First, cost has absolutely NOTHING to do with price. Price has to do with what the market will bear, and I doubt that it will bear more than the existing cost per mile for car ownership, except in the situations where people are willing to pay a premium- going out drinking, going places where there’s limited parking, or their personal car and public transit are unavailable. Otherwise why would someone pay more for the same service they already get by owning their car?
In your example, the AVUber would have to price themselves under my $1 for that trip and still make a profit in the bargain, which might be difficult, considering that the cars that a person would own themselves and not share and the AVUber cars would be identical, so costs would be similar if not identical.
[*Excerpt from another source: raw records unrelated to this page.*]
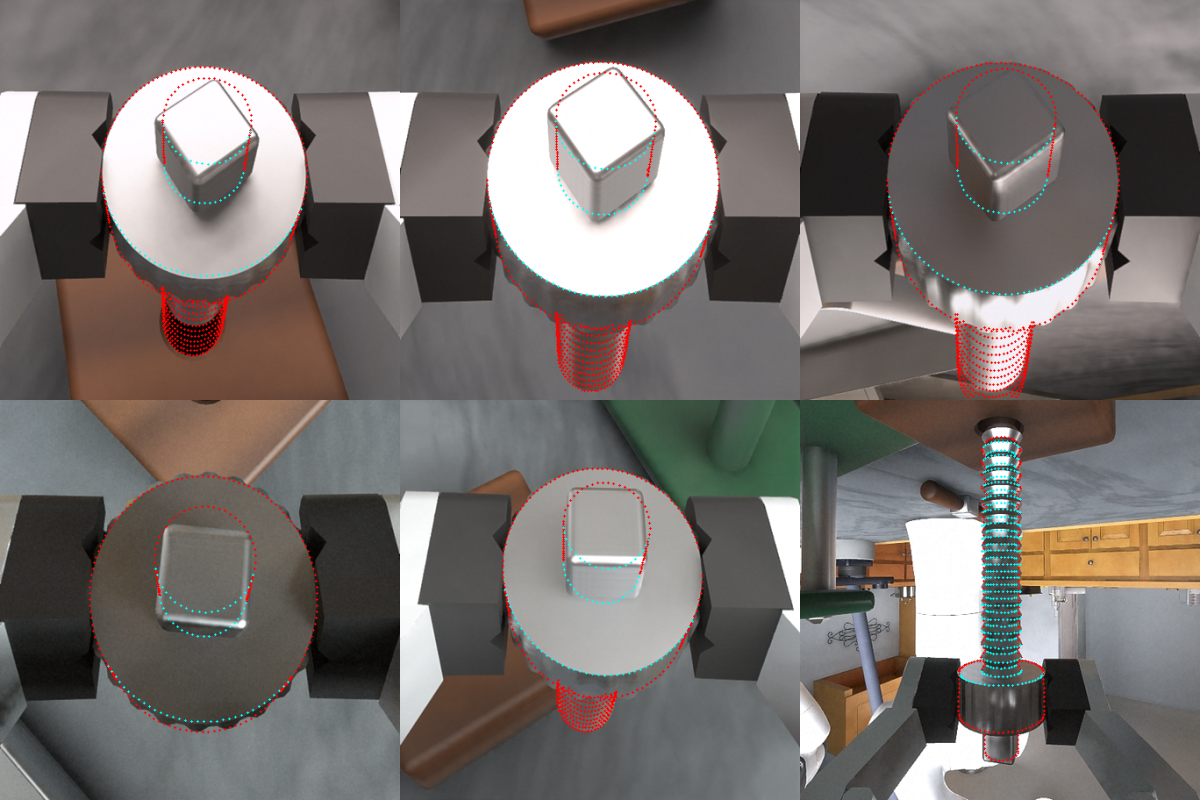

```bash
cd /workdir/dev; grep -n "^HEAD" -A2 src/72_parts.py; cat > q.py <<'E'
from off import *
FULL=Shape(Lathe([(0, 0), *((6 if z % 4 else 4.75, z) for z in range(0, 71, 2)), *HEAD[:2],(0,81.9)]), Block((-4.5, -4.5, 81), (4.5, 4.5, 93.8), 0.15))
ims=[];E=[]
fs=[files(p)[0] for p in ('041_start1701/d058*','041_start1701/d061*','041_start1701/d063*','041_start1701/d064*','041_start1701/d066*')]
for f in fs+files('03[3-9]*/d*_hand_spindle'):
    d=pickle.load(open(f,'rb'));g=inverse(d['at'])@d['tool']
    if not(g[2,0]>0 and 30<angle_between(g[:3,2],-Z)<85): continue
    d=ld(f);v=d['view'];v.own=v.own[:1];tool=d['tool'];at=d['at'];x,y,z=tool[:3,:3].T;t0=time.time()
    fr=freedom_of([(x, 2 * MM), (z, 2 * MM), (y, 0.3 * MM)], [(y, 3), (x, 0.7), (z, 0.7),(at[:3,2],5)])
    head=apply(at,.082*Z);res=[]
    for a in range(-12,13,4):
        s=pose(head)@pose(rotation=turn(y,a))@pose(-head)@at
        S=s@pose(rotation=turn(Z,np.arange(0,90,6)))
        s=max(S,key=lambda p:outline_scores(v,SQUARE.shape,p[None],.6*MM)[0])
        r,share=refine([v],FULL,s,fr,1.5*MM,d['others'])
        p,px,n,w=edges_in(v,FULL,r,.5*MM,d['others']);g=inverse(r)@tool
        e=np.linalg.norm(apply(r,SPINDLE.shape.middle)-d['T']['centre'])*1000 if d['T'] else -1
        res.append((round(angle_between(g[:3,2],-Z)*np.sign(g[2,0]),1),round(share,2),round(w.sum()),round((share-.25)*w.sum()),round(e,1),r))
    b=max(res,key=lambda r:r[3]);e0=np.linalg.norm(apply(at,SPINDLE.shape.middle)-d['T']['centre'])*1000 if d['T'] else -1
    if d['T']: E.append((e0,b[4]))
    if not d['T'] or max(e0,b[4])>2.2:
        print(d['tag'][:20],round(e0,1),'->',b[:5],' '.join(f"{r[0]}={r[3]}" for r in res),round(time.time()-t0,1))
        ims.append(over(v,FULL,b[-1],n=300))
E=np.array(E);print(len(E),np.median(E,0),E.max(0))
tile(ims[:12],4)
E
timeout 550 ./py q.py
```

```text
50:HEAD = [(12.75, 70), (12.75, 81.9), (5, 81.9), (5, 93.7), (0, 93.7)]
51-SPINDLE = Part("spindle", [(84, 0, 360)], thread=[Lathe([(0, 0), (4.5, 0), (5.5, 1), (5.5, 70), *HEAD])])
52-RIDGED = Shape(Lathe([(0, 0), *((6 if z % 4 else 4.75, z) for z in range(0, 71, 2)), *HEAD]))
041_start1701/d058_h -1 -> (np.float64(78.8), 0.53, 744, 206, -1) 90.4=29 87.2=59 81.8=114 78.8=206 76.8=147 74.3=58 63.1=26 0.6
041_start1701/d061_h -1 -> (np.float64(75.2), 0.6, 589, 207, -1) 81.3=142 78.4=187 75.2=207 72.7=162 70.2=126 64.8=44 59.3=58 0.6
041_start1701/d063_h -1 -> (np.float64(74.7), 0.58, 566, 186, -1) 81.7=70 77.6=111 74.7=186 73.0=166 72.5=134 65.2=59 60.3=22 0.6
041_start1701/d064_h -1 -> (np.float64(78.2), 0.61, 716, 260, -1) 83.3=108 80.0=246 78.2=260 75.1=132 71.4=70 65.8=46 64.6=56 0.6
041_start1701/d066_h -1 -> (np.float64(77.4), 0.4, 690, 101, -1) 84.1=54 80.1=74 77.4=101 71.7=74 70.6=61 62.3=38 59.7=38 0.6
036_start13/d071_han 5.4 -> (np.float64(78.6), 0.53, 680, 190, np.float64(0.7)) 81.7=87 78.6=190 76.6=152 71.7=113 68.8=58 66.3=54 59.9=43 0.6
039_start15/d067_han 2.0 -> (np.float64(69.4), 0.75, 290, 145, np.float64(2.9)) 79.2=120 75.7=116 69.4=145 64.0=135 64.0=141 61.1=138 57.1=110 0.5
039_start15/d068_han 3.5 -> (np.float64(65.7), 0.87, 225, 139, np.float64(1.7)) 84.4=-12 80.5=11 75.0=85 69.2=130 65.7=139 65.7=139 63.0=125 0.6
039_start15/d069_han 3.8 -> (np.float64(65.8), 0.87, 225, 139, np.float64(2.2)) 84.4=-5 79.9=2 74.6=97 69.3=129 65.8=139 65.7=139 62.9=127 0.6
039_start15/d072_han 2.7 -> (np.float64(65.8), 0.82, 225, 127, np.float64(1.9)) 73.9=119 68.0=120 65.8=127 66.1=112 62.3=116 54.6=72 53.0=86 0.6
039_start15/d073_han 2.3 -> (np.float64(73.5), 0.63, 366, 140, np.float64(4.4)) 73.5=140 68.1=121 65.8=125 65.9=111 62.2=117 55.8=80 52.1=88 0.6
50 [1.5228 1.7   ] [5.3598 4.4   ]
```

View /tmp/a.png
I also imagine they could want to limit the number of cars that are part of the ridesharing network- that way, they can limit supply and raise the price they can charge, so they’d probably want to charge a fee for being part of the ridesharing network. That would also factor into the per-mile cost.
In short, I think that since the cars are the same, the per-mile costs would be essentially the same, and the AVUber would also have costs above and beyond that (licensing fees, profit, etc…) which a private owner would not have. It is true that there are situations where people are willing to pay a premium, but in the majority of trips, it would cost more for AVUber than owning your own car.
There are also unpredictable demands, and the best way I can put it is this: Try to get a cab in Manhattan when it’s raining! It’s a famous meme but it’s true. Ask me how I know.